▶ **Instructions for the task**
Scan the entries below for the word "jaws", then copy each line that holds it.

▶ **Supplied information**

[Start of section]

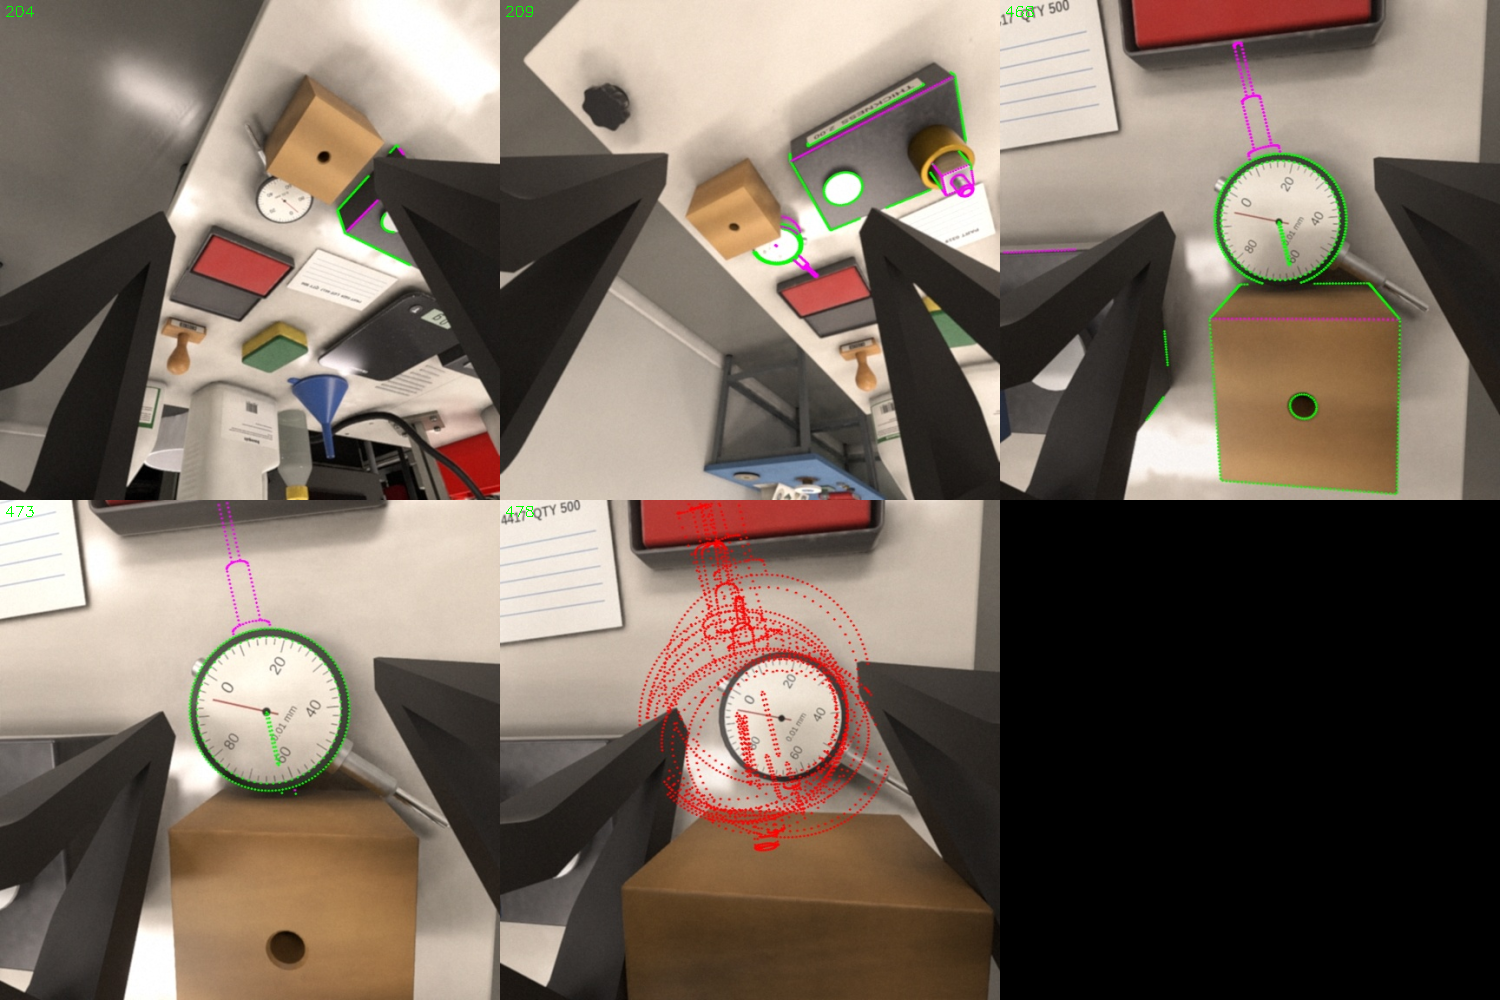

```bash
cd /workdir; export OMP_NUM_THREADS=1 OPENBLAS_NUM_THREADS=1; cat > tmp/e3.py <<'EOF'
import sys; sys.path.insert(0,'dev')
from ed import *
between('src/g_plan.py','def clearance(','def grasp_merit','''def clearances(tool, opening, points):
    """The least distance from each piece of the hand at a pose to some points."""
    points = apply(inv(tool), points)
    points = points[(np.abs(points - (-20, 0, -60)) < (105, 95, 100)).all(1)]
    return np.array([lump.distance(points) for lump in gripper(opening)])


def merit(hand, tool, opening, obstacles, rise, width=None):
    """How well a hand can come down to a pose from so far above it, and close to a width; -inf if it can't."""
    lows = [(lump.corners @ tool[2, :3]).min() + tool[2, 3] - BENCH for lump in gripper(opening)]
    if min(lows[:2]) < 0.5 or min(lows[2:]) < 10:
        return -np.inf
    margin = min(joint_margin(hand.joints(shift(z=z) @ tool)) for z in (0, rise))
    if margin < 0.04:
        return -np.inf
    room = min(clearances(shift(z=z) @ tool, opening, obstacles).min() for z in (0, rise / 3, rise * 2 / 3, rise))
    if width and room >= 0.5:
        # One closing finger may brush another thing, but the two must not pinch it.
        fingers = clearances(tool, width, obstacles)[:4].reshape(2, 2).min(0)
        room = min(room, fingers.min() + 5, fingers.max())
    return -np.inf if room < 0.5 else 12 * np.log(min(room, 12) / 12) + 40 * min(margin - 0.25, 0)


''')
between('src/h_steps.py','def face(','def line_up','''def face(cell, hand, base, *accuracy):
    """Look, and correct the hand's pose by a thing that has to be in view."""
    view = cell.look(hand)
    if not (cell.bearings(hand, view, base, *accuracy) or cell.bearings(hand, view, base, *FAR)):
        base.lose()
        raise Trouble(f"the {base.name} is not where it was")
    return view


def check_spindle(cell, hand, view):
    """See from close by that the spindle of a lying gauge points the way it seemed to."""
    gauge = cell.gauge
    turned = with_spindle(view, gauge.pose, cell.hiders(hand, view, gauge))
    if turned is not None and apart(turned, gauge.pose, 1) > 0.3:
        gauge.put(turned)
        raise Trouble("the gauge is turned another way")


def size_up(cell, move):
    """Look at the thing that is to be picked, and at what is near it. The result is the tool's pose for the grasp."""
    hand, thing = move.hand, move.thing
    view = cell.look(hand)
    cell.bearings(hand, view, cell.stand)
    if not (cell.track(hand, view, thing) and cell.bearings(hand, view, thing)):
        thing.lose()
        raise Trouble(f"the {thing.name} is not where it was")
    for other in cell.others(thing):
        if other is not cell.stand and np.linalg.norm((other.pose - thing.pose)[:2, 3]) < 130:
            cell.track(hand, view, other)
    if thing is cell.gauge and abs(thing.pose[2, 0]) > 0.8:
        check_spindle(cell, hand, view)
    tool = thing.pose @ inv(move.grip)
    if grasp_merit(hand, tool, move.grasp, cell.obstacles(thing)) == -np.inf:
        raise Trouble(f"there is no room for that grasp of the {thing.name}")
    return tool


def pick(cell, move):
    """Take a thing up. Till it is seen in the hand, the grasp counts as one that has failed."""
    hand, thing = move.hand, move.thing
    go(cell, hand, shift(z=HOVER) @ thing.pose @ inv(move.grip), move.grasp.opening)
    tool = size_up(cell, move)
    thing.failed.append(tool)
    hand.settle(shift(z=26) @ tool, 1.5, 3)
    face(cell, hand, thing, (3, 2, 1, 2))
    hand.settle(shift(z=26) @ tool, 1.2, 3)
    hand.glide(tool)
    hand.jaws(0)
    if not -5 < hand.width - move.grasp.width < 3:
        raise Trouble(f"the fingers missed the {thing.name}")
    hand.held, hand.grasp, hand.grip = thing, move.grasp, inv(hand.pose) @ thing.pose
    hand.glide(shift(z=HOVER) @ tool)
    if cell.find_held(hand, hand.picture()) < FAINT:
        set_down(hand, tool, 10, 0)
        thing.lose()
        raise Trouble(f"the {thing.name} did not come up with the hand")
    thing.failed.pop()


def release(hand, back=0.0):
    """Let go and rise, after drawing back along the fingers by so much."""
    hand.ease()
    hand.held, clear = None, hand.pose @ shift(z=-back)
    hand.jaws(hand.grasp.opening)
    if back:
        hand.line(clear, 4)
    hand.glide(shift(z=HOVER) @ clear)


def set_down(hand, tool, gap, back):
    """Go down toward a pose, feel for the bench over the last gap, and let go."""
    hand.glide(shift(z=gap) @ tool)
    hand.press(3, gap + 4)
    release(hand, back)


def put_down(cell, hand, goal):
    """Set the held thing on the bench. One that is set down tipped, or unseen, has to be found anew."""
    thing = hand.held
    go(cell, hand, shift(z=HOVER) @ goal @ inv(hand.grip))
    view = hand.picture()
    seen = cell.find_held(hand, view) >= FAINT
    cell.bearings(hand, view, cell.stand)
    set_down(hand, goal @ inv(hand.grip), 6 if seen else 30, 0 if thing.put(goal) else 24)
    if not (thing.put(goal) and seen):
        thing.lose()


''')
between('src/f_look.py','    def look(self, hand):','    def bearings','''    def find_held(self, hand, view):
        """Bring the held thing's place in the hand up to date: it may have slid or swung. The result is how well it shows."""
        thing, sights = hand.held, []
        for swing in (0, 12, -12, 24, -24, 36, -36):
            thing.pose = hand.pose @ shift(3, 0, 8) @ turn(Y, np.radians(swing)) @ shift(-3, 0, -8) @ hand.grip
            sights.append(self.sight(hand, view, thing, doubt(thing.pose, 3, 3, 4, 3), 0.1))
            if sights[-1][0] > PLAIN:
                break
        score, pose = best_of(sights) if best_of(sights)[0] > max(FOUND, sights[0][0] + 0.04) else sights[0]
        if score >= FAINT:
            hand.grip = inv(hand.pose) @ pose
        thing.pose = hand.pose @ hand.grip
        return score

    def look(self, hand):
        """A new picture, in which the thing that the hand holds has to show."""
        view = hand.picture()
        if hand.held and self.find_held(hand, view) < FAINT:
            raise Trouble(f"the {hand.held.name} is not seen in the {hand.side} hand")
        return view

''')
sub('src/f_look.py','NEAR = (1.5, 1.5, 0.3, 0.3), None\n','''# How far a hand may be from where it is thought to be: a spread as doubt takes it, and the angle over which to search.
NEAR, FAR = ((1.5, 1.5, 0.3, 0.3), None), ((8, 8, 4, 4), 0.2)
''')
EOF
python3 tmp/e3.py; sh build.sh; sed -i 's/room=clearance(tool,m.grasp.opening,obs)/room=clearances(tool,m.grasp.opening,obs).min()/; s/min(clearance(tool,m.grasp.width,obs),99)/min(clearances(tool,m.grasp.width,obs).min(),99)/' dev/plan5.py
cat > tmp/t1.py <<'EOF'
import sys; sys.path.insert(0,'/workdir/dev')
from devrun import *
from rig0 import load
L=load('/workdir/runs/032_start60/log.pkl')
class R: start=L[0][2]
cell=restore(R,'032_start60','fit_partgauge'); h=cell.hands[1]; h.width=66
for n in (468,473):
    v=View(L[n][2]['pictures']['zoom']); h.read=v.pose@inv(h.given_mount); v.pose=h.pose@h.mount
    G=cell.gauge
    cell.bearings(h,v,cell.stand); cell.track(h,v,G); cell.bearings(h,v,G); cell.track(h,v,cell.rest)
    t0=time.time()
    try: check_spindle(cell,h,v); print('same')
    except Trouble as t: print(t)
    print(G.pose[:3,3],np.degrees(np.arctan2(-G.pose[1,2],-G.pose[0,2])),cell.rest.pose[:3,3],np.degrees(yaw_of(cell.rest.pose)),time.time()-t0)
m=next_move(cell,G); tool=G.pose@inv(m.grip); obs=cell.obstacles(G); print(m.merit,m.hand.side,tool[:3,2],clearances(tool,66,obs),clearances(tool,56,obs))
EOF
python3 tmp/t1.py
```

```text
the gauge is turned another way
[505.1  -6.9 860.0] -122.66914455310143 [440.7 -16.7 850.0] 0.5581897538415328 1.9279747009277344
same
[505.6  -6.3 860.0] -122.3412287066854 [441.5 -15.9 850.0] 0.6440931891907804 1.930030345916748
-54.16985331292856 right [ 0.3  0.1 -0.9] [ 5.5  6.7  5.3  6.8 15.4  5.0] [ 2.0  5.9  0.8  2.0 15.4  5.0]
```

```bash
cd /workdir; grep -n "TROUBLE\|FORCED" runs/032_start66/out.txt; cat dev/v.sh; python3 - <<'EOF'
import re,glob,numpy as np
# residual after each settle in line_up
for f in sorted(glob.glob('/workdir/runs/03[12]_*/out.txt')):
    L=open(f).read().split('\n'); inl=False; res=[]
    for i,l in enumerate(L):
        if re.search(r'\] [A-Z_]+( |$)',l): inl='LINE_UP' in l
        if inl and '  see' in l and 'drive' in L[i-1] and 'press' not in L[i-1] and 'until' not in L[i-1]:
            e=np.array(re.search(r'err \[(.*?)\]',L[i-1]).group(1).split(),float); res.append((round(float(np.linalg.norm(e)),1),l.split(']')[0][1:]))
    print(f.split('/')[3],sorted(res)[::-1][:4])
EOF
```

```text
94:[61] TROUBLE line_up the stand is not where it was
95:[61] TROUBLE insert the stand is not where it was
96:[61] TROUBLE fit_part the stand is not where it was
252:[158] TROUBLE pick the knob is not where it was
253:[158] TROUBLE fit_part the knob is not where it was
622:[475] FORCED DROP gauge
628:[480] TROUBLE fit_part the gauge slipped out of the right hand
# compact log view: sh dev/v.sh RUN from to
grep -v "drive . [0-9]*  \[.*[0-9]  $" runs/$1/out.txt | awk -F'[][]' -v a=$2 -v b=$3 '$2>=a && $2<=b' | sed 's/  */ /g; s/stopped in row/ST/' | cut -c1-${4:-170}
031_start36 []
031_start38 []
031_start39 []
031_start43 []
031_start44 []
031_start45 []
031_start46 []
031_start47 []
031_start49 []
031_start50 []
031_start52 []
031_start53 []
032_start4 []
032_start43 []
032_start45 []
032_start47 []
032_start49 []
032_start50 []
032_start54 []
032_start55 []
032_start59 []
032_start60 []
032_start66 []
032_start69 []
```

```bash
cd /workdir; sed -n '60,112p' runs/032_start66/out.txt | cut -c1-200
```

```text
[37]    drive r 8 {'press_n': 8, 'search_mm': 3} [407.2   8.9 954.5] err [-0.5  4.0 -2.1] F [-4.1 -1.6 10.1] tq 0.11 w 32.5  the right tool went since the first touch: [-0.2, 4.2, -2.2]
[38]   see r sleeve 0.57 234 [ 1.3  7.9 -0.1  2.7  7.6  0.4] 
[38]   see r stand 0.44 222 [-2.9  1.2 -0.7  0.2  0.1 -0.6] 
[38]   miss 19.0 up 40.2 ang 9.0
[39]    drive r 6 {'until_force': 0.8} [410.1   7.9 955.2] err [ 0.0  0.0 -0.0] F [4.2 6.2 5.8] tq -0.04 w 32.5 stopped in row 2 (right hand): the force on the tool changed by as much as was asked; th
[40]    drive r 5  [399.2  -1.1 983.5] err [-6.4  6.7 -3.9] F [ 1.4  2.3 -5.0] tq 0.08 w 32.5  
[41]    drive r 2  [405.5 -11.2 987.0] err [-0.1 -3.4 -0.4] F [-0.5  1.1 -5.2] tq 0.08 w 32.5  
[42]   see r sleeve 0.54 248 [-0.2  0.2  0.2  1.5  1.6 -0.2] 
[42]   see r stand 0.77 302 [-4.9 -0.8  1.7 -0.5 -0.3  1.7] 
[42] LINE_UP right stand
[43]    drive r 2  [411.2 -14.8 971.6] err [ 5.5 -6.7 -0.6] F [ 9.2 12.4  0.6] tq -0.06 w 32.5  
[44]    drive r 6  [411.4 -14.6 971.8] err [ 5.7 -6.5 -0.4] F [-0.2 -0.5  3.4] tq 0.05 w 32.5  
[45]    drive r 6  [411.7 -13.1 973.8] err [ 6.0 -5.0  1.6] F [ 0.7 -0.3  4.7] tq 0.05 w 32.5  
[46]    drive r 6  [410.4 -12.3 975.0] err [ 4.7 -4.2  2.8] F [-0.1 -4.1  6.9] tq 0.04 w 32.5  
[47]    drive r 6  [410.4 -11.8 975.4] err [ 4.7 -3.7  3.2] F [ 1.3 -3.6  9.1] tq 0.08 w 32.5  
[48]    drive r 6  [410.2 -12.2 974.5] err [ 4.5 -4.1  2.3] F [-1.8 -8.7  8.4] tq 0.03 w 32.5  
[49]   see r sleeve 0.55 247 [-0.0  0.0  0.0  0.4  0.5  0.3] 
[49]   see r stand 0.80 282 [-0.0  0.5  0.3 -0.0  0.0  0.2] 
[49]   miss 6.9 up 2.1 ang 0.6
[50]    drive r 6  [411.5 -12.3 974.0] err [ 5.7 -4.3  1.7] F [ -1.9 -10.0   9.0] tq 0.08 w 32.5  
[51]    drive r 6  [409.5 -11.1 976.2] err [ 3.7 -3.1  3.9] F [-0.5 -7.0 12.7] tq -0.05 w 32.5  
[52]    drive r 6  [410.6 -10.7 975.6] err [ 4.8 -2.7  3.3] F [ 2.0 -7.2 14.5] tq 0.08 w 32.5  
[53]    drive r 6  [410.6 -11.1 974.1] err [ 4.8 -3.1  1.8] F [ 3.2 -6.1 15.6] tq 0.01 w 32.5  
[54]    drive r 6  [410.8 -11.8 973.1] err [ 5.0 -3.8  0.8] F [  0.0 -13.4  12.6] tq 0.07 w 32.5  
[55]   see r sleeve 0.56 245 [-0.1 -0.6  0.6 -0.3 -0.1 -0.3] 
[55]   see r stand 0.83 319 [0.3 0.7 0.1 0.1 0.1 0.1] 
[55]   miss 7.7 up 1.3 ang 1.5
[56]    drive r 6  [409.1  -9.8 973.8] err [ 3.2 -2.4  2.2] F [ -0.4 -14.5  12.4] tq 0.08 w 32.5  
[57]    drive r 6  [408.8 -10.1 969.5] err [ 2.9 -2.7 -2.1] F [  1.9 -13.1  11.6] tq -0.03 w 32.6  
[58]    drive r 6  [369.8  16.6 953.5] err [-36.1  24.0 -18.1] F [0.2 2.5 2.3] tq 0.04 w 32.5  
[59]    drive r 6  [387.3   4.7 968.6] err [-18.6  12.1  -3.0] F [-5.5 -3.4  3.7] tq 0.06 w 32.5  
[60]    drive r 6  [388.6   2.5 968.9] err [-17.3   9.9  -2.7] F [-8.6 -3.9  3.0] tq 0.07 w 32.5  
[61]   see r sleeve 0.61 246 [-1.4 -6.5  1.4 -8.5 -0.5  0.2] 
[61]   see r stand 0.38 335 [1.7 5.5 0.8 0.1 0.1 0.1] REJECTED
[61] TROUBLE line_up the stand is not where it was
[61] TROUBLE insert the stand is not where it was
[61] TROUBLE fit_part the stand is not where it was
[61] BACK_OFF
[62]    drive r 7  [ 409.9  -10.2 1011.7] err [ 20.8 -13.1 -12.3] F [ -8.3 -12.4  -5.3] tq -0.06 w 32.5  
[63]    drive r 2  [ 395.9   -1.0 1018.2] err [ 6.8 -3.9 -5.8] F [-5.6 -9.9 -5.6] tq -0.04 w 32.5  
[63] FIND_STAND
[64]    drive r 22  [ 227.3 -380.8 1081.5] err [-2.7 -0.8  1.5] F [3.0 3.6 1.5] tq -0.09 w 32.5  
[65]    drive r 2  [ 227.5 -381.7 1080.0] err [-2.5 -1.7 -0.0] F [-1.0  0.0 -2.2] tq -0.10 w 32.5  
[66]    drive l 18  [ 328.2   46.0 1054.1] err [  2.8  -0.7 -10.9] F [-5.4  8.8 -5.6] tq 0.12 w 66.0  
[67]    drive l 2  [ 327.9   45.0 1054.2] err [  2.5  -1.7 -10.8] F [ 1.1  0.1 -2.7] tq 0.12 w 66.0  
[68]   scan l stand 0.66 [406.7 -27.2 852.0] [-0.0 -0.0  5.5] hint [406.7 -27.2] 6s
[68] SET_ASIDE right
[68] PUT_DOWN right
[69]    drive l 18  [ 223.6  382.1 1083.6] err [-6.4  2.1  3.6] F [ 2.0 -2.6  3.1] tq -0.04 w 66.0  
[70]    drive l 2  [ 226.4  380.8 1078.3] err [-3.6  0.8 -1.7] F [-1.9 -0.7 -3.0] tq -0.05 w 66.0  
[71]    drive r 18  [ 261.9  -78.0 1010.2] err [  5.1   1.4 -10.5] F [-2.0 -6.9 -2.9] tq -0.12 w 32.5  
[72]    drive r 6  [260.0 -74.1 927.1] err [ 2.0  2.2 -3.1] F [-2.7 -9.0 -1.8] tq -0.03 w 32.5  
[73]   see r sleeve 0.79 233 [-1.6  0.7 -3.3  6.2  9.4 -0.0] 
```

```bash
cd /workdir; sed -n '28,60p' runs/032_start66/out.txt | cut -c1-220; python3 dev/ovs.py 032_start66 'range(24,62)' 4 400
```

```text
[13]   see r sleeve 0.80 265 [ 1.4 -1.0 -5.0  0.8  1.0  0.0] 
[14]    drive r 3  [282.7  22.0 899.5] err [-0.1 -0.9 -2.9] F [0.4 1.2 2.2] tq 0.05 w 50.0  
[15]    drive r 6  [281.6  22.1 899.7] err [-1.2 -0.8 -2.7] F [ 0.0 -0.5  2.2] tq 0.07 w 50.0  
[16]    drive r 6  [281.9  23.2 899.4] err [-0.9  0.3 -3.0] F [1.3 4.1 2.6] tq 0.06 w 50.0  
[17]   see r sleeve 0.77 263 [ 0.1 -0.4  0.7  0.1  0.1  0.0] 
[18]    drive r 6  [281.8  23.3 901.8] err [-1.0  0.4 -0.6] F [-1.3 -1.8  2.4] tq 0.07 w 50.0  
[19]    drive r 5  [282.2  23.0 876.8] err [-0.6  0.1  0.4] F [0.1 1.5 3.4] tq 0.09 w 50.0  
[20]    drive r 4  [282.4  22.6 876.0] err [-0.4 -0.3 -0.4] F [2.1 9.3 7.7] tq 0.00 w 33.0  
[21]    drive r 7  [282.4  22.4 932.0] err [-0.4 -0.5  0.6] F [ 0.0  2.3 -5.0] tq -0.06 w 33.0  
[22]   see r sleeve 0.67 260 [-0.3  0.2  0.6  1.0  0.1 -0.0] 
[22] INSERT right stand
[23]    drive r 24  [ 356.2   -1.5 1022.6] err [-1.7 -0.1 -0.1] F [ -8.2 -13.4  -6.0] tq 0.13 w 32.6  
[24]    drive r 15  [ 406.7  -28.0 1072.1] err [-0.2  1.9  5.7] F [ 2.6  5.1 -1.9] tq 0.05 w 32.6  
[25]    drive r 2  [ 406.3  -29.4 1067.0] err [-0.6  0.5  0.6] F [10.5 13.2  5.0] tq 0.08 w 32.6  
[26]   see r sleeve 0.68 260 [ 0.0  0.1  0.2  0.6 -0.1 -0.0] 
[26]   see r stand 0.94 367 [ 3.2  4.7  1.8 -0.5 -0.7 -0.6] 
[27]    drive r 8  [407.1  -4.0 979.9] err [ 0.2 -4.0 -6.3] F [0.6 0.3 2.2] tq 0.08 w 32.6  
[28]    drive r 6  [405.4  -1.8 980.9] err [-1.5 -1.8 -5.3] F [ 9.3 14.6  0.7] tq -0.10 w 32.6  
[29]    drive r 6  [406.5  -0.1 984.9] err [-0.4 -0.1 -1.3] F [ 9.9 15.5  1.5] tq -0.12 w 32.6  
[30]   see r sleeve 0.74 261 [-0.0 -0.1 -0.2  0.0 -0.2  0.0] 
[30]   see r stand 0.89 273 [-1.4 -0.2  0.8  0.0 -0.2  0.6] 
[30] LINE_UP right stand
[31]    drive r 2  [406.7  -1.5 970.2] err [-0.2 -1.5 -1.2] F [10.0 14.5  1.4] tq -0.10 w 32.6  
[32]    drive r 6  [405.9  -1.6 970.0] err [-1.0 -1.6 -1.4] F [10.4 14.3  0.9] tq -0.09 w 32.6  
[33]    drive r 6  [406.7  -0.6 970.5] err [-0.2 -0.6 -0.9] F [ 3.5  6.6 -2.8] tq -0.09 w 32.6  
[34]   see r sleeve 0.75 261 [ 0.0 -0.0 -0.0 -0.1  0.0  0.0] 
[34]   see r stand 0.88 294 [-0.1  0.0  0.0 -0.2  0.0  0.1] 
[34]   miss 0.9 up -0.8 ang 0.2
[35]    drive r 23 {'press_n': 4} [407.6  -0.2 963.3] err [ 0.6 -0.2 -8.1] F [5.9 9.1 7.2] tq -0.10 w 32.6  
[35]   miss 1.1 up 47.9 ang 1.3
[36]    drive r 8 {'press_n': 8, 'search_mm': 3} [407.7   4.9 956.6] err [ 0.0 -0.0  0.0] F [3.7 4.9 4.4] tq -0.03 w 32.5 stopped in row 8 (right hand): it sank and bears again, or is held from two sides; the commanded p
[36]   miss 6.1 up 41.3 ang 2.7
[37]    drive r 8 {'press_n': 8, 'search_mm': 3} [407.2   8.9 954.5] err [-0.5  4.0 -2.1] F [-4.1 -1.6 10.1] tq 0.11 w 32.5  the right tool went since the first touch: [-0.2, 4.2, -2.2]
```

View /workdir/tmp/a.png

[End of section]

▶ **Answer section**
    hand.jaws(0)
    hand.jaws(hand.grasp.opening)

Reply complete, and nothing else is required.